On Feb. 6, 1971, after two days of exploring the Fra Mauro crater and collecting rock and soil samples, Shepard revealed that the instrument’s retractable shaft now included a Wilson Staff Dyna-Power 6-iron clubhead, covertly created by Jack Harden, head pro at River Oaks Country Club in Houston. This modified club and two golf balls starred in Shepard’s plan to demonstrate the gravitational and atmospheric differences between the earth and moon using a well-understood activity: a golf shot.

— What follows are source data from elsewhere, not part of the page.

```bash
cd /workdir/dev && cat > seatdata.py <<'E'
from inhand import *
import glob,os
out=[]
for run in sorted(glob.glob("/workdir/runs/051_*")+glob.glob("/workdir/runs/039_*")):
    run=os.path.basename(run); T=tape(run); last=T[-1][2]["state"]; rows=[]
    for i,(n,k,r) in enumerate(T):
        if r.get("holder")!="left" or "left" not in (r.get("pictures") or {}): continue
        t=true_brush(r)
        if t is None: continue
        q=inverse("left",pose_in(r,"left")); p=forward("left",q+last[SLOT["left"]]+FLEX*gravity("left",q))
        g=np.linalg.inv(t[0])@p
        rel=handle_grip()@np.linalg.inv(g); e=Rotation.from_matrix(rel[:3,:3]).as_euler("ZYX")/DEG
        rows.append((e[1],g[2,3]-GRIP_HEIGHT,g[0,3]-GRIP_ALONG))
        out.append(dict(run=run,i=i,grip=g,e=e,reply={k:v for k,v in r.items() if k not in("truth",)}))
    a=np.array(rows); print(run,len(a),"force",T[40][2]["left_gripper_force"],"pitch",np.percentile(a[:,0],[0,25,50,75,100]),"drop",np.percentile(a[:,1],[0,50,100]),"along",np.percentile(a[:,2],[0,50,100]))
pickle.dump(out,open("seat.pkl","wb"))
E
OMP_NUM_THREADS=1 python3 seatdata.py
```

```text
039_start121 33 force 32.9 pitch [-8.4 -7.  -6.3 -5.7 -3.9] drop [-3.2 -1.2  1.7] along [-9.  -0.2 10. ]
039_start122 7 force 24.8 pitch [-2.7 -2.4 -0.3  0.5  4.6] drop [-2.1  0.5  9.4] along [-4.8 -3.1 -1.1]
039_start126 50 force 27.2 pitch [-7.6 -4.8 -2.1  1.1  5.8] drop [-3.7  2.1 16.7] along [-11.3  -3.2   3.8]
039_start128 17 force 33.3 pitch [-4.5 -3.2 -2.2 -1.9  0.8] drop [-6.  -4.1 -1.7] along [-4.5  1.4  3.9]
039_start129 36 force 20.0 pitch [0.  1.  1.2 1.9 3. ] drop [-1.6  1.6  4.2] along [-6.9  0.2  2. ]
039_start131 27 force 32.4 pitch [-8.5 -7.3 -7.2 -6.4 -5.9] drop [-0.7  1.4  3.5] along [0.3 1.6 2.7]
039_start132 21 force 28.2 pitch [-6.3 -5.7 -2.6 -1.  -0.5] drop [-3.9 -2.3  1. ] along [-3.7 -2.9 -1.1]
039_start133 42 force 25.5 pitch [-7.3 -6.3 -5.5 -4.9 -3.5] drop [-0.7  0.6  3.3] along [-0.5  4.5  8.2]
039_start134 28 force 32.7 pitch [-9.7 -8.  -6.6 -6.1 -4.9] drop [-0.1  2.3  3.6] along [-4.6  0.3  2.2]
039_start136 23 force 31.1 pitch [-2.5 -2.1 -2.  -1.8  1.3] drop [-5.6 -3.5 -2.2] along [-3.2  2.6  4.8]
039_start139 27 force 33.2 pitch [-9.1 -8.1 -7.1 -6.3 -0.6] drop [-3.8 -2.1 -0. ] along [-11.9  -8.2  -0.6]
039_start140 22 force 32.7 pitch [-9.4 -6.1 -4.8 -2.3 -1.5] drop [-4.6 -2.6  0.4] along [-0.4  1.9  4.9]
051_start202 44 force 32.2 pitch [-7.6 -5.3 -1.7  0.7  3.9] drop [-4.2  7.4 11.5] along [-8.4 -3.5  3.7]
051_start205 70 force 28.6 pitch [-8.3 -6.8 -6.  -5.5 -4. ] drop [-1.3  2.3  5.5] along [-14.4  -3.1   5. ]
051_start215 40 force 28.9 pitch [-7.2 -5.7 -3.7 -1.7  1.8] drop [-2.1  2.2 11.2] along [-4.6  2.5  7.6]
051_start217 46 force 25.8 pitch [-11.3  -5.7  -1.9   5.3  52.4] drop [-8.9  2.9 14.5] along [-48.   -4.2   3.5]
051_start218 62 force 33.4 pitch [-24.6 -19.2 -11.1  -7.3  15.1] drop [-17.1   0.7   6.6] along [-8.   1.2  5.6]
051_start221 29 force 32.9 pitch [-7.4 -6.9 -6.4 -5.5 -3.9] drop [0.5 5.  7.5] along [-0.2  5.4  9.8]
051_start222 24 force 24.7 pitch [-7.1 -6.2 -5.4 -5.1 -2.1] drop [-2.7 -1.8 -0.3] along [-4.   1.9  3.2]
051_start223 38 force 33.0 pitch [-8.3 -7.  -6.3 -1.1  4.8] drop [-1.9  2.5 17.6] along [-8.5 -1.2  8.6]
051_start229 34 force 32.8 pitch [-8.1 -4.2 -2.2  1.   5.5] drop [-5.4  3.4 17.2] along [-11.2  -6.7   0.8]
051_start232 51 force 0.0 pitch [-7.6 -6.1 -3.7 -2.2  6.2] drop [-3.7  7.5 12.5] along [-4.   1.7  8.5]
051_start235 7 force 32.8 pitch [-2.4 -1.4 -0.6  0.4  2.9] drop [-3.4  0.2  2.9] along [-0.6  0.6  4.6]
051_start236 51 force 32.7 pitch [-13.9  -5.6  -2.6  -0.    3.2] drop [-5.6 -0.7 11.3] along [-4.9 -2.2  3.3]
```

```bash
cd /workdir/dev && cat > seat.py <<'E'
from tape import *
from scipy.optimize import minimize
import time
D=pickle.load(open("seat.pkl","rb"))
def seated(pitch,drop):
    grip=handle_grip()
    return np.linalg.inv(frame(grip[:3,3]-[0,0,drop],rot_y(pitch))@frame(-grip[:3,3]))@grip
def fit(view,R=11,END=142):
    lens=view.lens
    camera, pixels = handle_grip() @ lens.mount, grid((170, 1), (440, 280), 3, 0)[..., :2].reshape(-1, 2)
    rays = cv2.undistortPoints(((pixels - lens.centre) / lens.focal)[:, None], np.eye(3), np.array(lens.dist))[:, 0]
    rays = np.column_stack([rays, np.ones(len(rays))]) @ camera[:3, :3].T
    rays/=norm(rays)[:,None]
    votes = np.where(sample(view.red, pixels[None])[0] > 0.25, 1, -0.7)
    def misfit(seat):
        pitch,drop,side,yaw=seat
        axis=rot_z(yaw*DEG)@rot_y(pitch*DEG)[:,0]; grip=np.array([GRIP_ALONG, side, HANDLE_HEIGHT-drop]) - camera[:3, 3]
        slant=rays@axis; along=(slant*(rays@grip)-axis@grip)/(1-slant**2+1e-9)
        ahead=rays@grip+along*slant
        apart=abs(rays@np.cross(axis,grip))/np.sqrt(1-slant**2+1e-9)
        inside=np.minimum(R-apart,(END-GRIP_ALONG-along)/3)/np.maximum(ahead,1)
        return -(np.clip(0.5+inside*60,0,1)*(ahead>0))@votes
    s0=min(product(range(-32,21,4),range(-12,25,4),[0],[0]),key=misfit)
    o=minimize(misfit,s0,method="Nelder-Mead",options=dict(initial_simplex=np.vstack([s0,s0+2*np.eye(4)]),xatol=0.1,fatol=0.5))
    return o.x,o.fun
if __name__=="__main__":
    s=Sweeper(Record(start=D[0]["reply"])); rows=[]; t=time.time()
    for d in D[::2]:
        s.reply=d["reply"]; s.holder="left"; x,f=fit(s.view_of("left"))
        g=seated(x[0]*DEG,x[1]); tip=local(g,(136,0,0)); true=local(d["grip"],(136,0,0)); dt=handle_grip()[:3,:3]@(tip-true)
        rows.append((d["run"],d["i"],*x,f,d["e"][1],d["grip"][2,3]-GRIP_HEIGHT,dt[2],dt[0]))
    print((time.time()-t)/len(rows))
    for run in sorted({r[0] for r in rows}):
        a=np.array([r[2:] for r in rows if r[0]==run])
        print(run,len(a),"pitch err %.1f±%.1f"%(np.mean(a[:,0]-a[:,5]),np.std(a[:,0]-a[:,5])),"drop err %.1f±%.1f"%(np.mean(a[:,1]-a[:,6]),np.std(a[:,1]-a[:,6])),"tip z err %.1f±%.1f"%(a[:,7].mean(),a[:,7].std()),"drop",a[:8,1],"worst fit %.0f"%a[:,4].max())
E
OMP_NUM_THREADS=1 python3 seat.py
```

With one-sixth the earth’s gravity and no atmosphere on the moon, the balls Shepard hit would have no drag, would not hook or slice, and would travel farther than a terrestrial golf shot. However, he had a bulky pressurized suit, oxygen tanks, and other gear to contend with. Despite his frequent secret practice sessions in Houston, his initial swings at the first ball prompted lunar module pilot Edgar Mitchell to comment, “You got more dirt than ball that time,” and capsule communicator Fred Haise to joke, “That looked like a slice to me, Al,” before he hit the ball as intended. Shepard’s second shot was hit low and clean, soaring for “miles and miles and miles,” as he famously exaggerated on camera. He later estimated the ball traveled about 200 yards.

Though replicas reside with other institutions, Shepard donated the original club to the USGA in 1974. It remains on permanent display in the USGA Golf Museum and is one of the most beloved items in its world-class collection.